Günlüğümden

Günlük tutuyor olsaydım son sayfalarında bunlara benzer satırlar bulunurdu herhalde. Ama çocuklukta kalan bir alışkanlık bu; keşke kalmasaymış.

***

26 Mart Pazartesi

Ankara’da, Yılmaz Güney Sahnesi’ndeyiz. Artık yüzyıl ya da asır diye bildiğimiz birimle söylenebilecek kadar geçmişte kalmış bir zamanda ve daha 22 yaşında Madımak’ta katledilmiş bir halk ozanı olan Hasret Gültekin’i bir kez daha hatırlıyoruz. Onun öyküsünün bir anlatımını, mümkün anlatımlarından sadece birini, öyle oluşturulmuş bir oyunu, yaratıcısının deyişiyle “müzik tiyatrosu”nu dinliyor ve seyrediyoruz.
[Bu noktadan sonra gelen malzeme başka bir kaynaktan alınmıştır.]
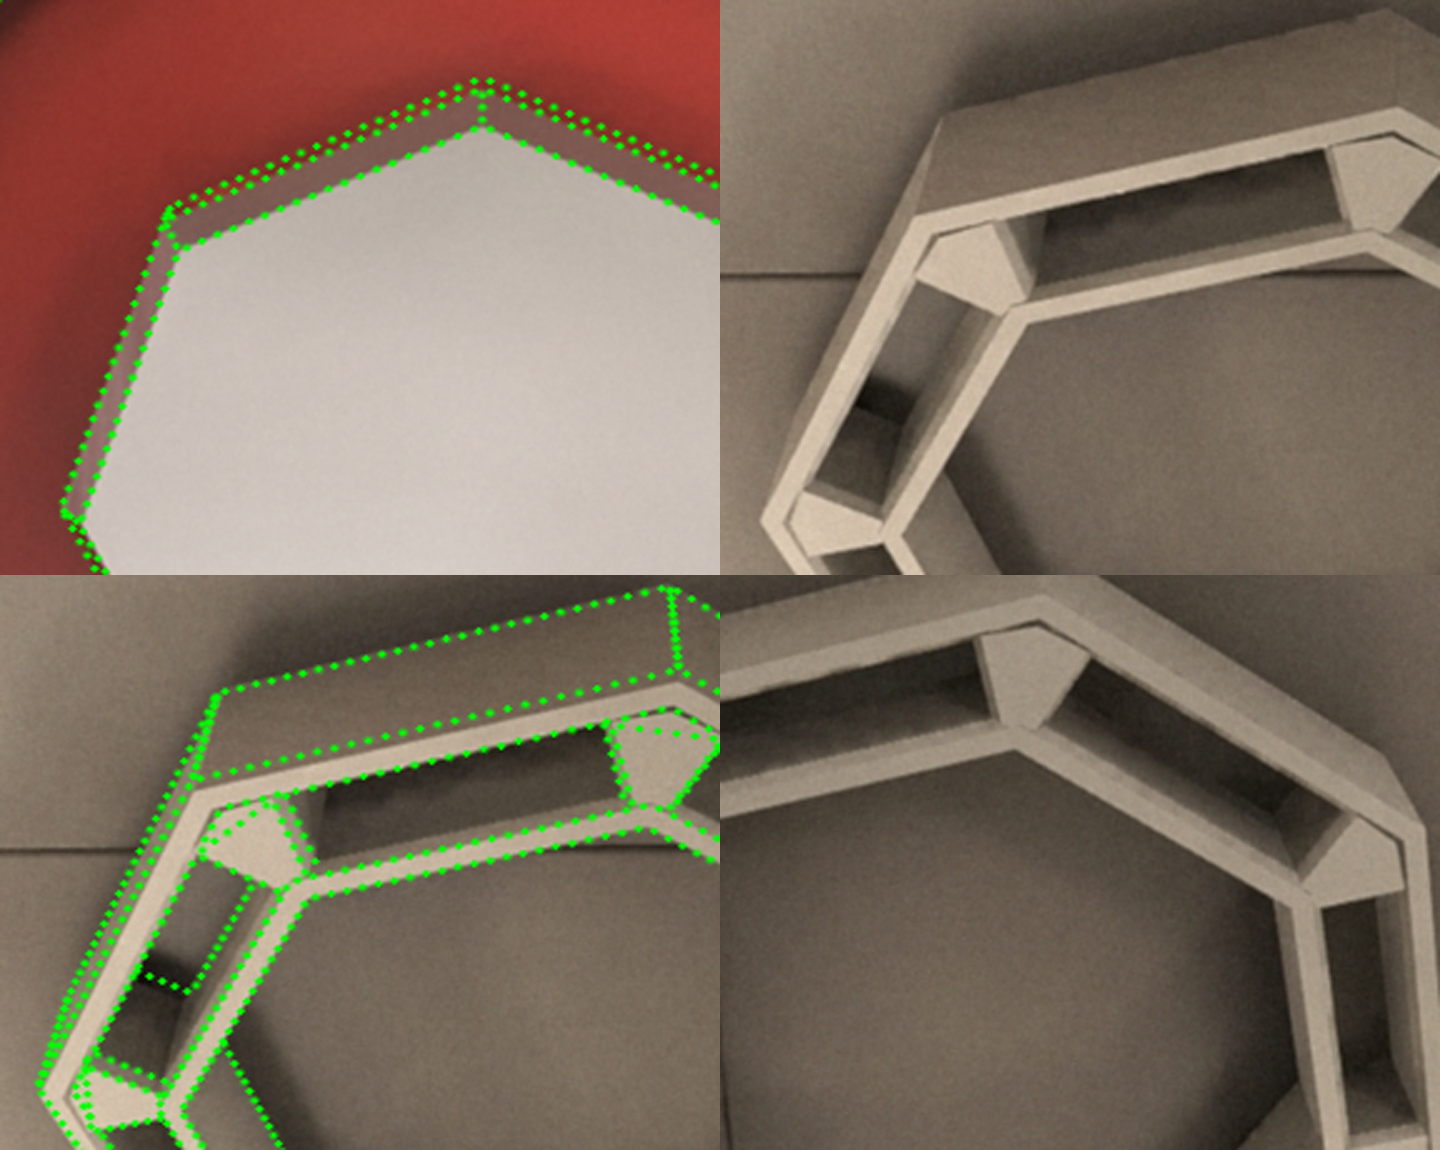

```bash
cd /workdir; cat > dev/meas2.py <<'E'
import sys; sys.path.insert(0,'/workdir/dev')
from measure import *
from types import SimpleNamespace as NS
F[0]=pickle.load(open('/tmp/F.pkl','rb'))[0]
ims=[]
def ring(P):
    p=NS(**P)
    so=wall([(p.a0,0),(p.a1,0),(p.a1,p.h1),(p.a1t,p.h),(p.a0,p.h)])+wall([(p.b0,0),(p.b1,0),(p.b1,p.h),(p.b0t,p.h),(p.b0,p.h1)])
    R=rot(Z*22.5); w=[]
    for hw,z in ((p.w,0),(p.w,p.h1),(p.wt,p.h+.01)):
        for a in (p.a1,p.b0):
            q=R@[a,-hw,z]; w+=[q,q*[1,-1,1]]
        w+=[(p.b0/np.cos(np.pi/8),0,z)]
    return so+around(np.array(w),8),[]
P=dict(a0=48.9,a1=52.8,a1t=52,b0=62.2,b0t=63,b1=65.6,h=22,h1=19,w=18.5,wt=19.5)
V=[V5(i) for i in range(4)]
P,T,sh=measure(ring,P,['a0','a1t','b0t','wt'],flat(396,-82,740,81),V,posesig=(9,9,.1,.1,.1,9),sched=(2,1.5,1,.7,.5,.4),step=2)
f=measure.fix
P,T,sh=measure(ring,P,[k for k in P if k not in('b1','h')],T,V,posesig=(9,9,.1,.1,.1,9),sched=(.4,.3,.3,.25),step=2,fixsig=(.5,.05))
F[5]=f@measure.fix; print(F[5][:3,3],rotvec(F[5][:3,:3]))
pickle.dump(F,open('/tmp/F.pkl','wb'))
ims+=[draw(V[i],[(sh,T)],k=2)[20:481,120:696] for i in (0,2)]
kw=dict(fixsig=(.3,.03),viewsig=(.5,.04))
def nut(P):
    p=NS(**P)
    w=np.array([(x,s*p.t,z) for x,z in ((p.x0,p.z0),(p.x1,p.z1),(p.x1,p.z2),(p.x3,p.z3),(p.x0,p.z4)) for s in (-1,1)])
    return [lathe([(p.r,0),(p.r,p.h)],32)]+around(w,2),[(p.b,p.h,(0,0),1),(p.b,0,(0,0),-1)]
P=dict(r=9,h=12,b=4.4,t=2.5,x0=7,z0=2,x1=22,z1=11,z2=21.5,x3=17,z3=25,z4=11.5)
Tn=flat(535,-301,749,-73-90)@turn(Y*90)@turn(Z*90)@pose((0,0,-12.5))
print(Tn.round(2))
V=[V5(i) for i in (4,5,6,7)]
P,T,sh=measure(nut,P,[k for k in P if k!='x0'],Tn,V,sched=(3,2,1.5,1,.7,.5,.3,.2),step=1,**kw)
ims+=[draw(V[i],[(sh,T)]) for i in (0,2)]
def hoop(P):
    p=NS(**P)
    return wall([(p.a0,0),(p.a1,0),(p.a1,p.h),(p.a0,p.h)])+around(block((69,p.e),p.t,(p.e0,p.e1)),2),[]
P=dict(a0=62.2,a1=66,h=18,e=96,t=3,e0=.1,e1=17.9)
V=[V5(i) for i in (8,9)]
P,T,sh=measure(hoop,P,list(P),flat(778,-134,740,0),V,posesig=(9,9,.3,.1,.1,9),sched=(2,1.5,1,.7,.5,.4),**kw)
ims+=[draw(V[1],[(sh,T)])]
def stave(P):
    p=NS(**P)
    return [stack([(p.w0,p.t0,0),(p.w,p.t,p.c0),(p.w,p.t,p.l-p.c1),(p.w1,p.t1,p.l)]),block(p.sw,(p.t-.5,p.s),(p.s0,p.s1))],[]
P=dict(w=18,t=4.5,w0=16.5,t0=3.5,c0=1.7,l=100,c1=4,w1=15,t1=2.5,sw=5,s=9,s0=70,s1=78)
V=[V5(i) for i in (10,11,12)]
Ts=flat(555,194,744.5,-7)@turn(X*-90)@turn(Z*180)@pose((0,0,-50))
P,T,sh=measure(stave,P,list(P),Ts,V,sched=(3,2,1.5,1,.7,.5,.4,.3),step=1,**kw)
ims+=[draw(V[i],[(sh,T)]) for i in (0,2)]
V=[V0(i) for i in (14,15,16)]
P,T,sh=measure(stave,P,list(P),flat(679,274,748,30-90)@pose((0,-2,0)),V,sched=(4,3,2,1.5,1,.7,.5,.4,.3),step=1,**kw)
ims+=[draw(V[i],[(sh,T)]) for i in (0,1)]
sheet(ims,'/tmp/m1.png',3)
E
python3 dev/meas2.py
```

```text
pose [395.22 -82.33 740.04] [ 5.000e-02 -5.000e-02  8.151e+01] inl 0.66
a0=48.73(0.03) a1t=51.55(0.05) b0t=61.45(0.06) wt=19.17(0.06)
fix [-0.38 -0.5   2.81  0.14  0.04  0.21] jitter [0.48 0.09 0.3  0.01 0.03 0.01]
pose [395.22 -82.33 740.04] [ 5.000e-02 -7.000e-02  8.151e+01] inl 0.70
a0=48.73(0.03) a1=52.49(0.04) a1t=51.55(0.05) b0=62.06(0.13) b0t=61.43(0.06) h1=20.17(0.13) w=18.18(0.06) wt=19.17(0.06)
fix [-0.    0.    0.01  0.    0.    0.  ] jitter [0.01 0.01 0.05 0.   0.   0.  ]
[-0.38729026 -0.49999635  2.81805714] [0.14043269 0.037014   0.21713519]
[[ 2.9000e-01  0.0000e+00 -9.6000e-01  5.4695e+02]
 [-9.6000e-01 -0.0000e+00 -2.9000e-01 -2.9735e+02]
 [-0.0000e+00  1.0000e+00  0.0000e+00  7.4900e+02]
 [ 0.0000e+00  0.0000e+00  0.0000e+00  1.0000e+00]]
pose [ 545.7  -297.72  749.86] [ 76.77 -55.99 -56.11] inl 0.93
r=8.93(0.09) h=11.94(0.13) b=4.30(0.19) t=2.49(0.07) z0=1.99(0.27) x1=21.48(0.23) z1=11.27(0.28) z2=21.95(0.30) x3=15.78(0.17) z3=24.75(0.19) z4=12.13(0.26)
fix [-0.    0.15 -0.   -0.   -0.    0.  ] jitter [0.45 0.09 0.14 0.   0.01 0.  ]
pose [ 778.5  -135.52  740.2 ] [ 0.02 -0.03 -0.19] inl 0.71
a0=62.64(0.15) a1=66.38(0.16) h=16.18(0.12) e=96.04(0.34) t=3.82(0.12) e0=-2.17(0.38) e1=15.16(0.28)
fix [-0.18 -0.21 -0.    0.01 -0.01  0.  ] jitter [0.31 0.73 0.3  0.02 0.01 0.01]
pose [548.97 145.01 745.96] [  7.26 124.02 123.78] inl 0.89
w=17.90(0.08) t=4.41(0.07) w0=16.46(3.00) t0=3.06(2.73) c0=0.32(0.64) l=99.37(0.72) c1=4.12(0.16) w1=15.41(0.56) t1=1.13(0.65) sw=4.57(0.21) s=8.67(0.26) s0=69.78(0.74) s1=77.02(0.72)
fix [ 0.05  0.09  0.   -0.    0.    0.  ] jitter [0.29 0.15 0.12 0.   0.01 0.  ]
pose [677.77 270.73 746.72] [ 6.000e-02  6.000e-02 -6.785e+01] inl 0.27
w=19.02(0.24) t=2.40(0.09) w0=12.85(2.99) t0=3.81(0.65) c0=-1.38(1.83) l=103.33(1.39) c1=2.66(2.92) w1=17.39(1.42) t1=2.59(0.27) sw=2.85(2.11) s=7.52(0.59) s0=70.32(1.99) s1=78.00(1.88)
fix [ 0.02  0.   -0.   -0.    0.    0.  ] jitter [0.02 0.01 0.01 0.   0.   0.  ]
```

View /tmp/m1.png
Yaratıcısı dediğim, yazarı, bizim çocuklarımızdan biri, bizim yerine benim de diyebilirim. Hatta bu daha iyi; böylece, biz der demez gelmesi neredeyse kaçınılmaz siz kimsiniz, kimlerdensiniz türü sorulardan da kurtulabilirim belki. Hem de, kuşkusuz sözcüğün çağrıştırdığı iyelik anlamından çok uzak olarak, benim demekle kendime herhangi bir emek payı çıkarmaksızın duyduğum pek naif sahiplenme hazzından yoksun kalmamış olurum.

Şu son dediğimden de emin değilim gerçi. “Bizim çocuklar” kadar güzeli yok, demek istiyorum. Uzatmayalım, onlardan biri işte.

Yazar ve yönetmen Şirin Aktemur’un deyişiyle “ekip-iz” adı altında bir kolektif oluşturmuşlar. Yalnız 5 kişiler. Daha önce ürettikleri, yine Şirin’in yazar olarak imzasını taşıyan Neşet Ertaş’ı anlatıp seslendirdikleri oyunu da seyretmiştim. Korkarım, yeniden sahnelenmesi yakın geleceğin gündeminde değil. Seyretmemiş olanlar için ne kadar yazık!

Ama bu sonuncusunu, Hasret’i seyredebilmek için daha vakit ve imkân var. Ankara’da, yine aynı sahnede 13 ve 27 Nisan günlerinde, İstanbul’da ise Kadıköy Halk Eğitim Merkezi’nde 28 Nisan’da sergilenecekmiş. Sonrası da olabilecek, anlaşılan. Yurtdışındaki temsiller ise, işe bakın, çok daha belirli görünüyor.

Şu “magazin” dedikleri şey, yarattığı kalıpların sağladığı kolaylıklar düşünülürse, çok da küçümsenmemeli sanki. Bir magazin dergisine ya da o adla anılan bir eke yazıyor olsaydım, bu “kaçırmayın, seyredin” önerisini, “cebinizde yeterince mendili de eksik etmeyin” tavsiyesiyle desteklerdim. Gerçi benim gözlerim yaşarmaya eğilimlidir ama, çevremdeki seyircilere bakarak edindiğim izlenimleri de hesaba katarak söylüyorum.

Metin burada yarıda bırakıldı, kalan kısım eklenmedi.